= Alexander Robinson =

Irish boxer

Buck Alec in his later years

Alexander "Buck Alec" Robinson (c. 1901 – 1995) was a boxer, Ulster loyalist paramilitary and Ulster Special Constabulary (USC) reservist. Robinson gained notoriety in Northern Ireland for streetfighting, robbery and for owning a pet lion. His contemporaries included James "Stormy" Wetherall and Patrick "Silver" McKee.

==Early life==
Born on York Street in the Sailortown area of Belfast, Ireland, around 1901, Robinson's early life in the docks was indicative of his future problems with the law. In 1913 at the age of twelve, he was arrested on a charge of larceny. In 1916 he was arrested three more times for the same offence. He was discharged on three out of four of these first offences, and received probation for the other. He served in the British Merchant Navy towards the end of World War I. On his return to Belfast his criminal career expanded, being charged with assault, riotous behaviour and robbery by 1921.

==Career in the Ulster Special Constabulary==
In October 1920, the British Government formed the Ulster Special Constabulary (USC) after calls from Unionists for protection. This was to reinforce the Royal Irish Constabulary who, along with the Black and Tans, were fighting the Irish Republican Army in the Irish War of Independence.

The USC was formed on 1 November 1920, and consisted mainly of former Ulster Volunteers and other soldiers of the 36th (Ulster) Division who had served in World War I. Robinson was recruited to the USC's C1 section, which was made up of unpaid, non-uniformed reservists usually only called up in emergencies.

Joe Graham of Rushlight Magazine has stated that Robinson was given the option of prison or joining up after assaulting a member of the wealthy Thompson family on the Glencairn Road, with Thompson's own hammer. During this time Robinson claimed to have been Dawson Bates' bodyguard, who was Minister for Home Affairs in Sir James Craig's government.

He won his first significant amateur boxing bout at the King's Hall in 1922 representing the USC and would later go on to win the Irish middleweight championship in 1927.

==Interned==

As well as being a Special Constable, Robinson was also a member of the loyalist paramilitary group, the Ulster Protestant Association. The group's aim, according to a police report of 1923, was "simply the extermination of Catholics by any and every means". The police thought Robinson, who led a UPA group on Andrews street, was, "a dangerous gunman and leader of a murderous gang". In the press he was known as the "Docklands gunman and bomber"

With the end of the Anglo-Irish war and partition in 1922, Robinson left the USC. After being implicated in several shootings and bombings he was interned in October 1922. Several documents on his detention exist, including a letter from the RUC Commissioner recommending his internment:
"The respectable and law-abiding Protestants and Unionists residing in the area want to have these men taken from the locality at any cost, as they truly state there can be no peace so long as they are at large."

Another police report states:"No matter what part of the City there is fighting in, he goes there to give a hand.
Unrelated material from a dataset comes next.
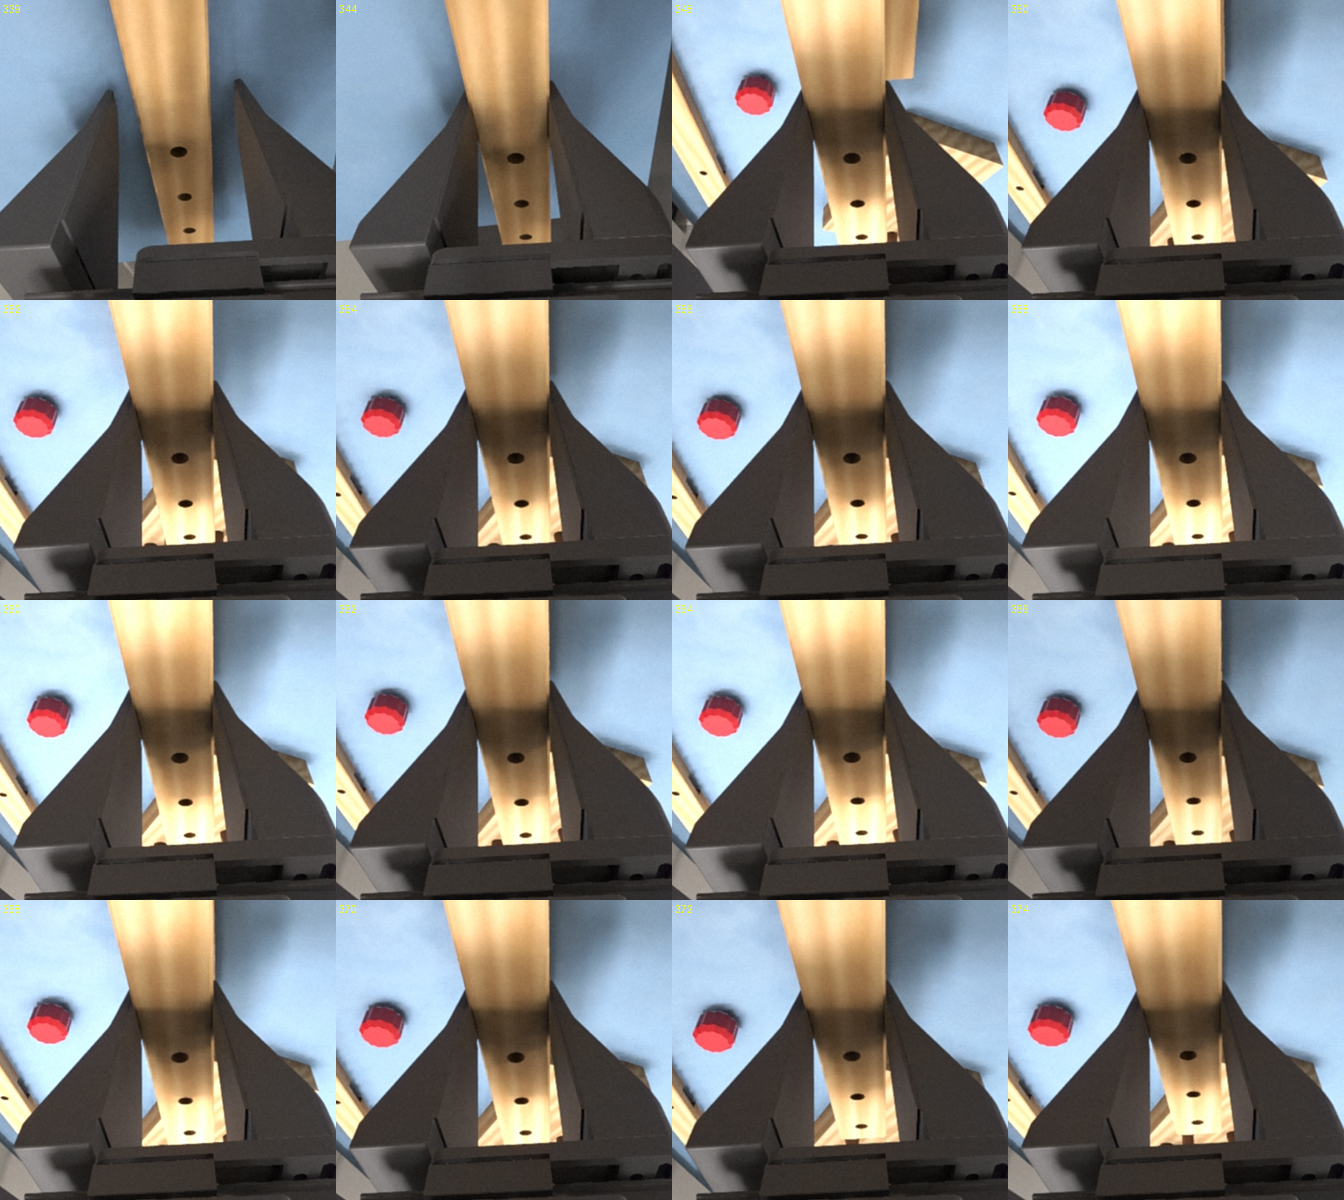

He does not know what fear is, and would go any place to shoot and kill with either rifle, revolver or bomb."

The documents also contain other incidents Robinson was implicated in, including several shootings and a bombing. Robinson was released in 1923 and agreed to relocate to Bolton. He soon returned and was reinterned, and released again in late 1923. His second release may have been secured through the promise that he would move to Chicago where he had relatives. In an interview with the north Belfast playwright Martin Lynch in the 1980s, Robinson claimed he worked for Al Capone and Joseph Kennedy. He was later deported from the United States.

==Criminal convictions==
Robinson was back in Belfast by the late 1920s. Writer Sam McAughtry recalled a banner reading "Welcome Home Buck Alec" being raised above York Street in the city. His criminal convictions continued through to World War II. Around this time he acquired three lions. Sources vary as to how these were acquired, one that they came from a visiting circus which Robinson allowed to use waste ground he owned at the rear of his house on Back Ship Street. Journalist Seth Linder writes that the lions were acquired from Dublin and Belfast Zoo, with Alec displaying them at a travelling circus throughout Ireland. He kept the toothless lions at his home. Belfast folklore tells of him walking them on the streets of Sailortown. He continued to be known as a streetfighter into his fifties. Local newspapers regularly covered his fights in Belfast, the last known being in 1959. In court Robinson claimed he had knocked a man unconscious as he disagreed with the language he was using.

==Death and tributes==
Buck Alec continued to live in north Belfast until his death in 1995. Gusty Spence and Ian Paisley attended his funeral, the latter carrying the coffin and describing Robinson as "a rare character, a typical Ulsterman, an interesting facet of Ulster's history". A report in the Irish News focused on his paramilitary past. Other reports stated that "his heart was in the right place" and that Catholics attended his funeral alongside Protestants.

In his book Formations of Violence, Allen Feldman argues that Robinson was seen as a "hard man" who believed in a fair fight, rather than a common thug.